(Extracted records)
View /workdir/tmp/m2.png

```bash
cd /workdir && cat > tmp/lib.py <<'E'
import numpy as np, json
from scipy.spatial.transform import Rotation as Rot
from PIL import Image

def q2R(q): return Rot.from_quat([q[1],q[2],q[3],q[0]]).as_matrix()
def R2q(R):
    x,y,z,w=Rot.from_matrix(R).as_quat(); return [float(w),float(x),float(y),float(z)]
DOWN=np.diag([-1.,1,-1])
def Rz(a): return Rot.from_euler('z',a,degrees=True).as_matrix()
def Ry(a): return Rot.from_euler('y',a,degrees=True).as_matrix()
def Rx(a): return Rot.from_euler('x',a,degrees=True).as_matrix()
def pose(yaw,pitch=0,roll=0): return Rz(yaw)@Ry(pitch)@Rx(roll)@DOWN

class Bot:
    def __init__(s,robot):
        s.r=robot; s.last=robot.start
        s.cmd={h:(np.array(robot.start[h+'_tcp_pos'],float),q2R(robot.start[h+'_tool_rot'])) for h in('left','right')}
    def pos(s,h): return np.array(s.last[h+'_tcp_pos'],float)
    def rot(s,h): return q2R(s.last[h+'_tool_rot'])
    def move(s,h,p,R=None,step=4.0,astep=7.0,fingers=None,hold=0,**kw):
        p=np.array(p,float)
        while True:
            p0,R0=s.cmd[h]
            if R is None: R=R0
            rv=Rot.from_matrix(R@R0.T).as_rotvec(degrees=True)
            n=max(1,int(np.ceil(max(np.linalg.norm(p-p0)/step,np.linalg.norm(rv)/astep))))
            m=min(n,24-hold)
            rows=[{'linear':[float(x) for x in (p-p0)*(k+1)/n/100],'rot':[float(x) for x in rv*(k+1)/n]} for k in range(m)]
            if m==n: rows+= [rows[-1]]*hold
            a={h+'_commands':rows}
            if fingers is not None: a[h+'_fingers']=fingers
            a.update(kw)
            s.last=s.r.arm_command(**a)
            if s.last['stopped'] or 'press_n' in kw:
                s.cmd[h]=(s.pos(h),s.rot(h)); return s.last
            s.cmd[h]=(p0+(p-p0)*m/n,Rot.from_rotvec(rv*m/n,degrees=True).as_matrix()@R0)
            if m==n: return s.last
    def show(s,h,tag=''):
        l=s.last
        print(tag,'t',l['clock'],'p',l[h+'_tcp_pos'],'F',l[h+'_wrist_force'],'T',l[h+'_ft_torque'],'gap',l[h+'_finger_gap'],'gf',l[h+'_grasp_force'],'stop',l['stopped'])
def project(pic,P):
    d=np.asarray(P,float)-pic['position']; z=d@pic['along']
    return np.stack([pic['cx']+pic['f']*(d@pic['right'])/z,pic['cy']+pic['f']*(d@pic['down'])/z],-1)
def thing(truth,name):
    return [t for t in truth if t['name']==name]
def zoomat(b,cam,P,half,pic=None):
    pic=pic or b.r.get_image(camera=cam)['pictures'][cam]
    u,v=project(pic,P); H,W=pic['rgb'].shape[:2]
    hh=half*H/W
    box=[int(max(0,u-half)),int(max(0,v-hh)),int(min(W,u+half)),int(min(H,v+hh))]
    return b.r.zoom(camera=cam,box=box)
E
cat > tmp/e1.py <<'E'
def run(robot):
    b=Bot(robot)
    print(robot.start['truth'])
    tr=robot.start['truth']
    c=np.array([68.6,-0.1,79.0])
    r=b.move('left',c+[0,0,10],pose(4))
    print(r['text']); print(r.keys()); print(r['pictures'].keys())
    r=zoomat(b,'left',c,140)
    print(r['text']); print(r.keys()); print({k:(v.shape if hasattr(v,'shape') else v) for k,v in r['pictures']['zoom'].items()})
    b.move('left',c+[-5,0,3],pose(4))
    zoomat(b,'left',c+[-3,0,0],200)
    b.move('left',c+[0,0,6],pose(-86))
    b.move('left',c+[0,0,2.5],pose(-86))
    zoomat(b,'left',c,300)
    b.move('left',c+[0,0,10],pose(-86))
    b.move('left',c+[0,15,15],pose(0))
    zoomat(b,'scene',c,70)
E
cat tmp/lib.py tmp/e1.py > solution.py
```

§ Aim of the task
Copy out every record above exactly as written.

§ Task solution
View /workdir/tmp/m2.png

```bash
cd /workdir && cat > tmp/lib.py <<'E'
import numpy as np, json
from scipy.spatial.transform import Rotation as Rot
from PIL import Image

def q2R(q): return Rot.from_quat([q[1],q[2],q[3],q[0]]).as_matrix()
def R2q(R):
    x,y,z,w=Rot.from_matrix(R).as_quat(); return [float(w),float(x),float(y),float(z)]
DOWN=np.diag([-1.,1,-1])
def Rz(a): return Rot.from_euler('z',a,degrees=True).as_matrix()
def Ry(a): return Rot.from_euler('y',a,degrees=True).as_matrix()
def Rx(a): return Rot.from_euler('x',a,degrees=True).as_matrix()
def pose(yaw,pitch=0,roll=0): return Rz(yaw)@Ry(pitch)@Rx(roll)@DOWN

class Bot:
    def __init__(s,robot):
        s.r=robot; s.last=robot.start
        s.cmd={h:(np.array(robot.start[h+'_tcp_pos'],float),q2R(robot.start[h+'_tool_rot'])) for h in('left','right')}
    def pos(s,h): return np.array(s.last[h+'_tcp_pos'],float)
    def rot(s,h): return q2R(s.last[h+'_tool_rot'])
    def move(s,h,p,R=None,step=4.0,astep=7.0,fingers=None,hold=0,**kw):
        p=np.array(p,float)
        while True:
            p0,R0=s.cmd[h]
            if R is None: R=R0
            rv=Rot.from_matrix(R@R0.T).as_rotvec(degrees=True)
            n=max(1,int(np.ceil(max(np.linalg.norm(p-p0)/step,np.linalg.norm(rv)/astep))))
            m=min(n,24-hold)
            rows=[{'linear':[float(x) for x in (p-p0)*(k+1)/n/100],'rot':[float(x) for x in rv*(k+1)/n]} for k in range(m)]
            if m==n: rows+= [rows[-1]]*hold
            a={h+'_commands':rows}
            if fingers is not None: a[h+'_fingers']=fingers
            a.update(kw)
            s.last=s.r.arm_command(**a)
            if s.last['stopped'] or 'press_n' in kw:
                s.cmd[h]=(s.pos(h),s.rot(h)); return s.last
            s.cmd[h]=(p0+(p-p0)*m/n,Rot.from_rotvec(rv*m/n,degrees=True).as_matrix()@R0)
            if m==n: return s.last
    def show(s,h,tag=''):
        l=s.last
        print(tag,'t',l['clock'],'p',l[h+'_tcp_pos'],'F',l[h+'_wrist_force'],'T',l[h+'_ft_torque'],'gap',l[h+'_finger_gap'],'gf',l[h+'_grasp_force'],'stop',l['stopped'])
def project(pic,P):
    d=np.asarray(P,float)-pic['position']; z=d@pic['along']
    return np.stack([pic['cx']+pic['f']*(d@pic['right'])/z,pic['cy']+pic['f']*(d@pic['down'])/z],-1)
def thing(truth,name):
    return [t for t in truth if t['name']==name]
def zoomat(b,cam,P,half,pic=None):
    pic=pic or b.r.get_image(camera=cam)['pictures'][cam]
    u,v=project(pic,P); H,W=pic['rgb'].shape[:2]
    hh=half*H/W
    box=[int(max(0,u-half)),int(max(0,v-hh)),int(min(W,u+half)),int(min(H,v+hh))]
    return b.r.zoom(camera=cam,box=box)
E
cat > tmp/e1.py <<'E'
def run(robot):
    b=Bot(robot)
    print(robot.start['truth'])
    tr=robot.start['truth']
    c=np.array([68.6,-0.1,79.0])
    r=b.move('left',c+[0,0,10],pose(4))
    print(r['text']); print(r.keys()); print(r['pictures'].keys())
    r=zoomat(b,'left',c,140)
    print(r['text']); print(r.keys()); print({k:(v.shape if hasattr(v,'shape') else v) for k,v in r['pictures']['zoom'].items()})
    b.move('left',c+[-5,0,3],pose(4))
    zoomat(b,'left',c+[-3,0,0],200)
    b.move('left',c+[0,0,6],pose(-86))
    b.move('left',c+[0,0,2.5],pose(-86))
    zoomat(b,'left',c,300)
    b.move('left',c+[0,0,10],pose(-86))
    b.move('left',c+[0,15,15],pose(0))
    zoomat(b,'scene',c,70)
E
cat tmp/lib.py tmp/e1.py > solution.py
```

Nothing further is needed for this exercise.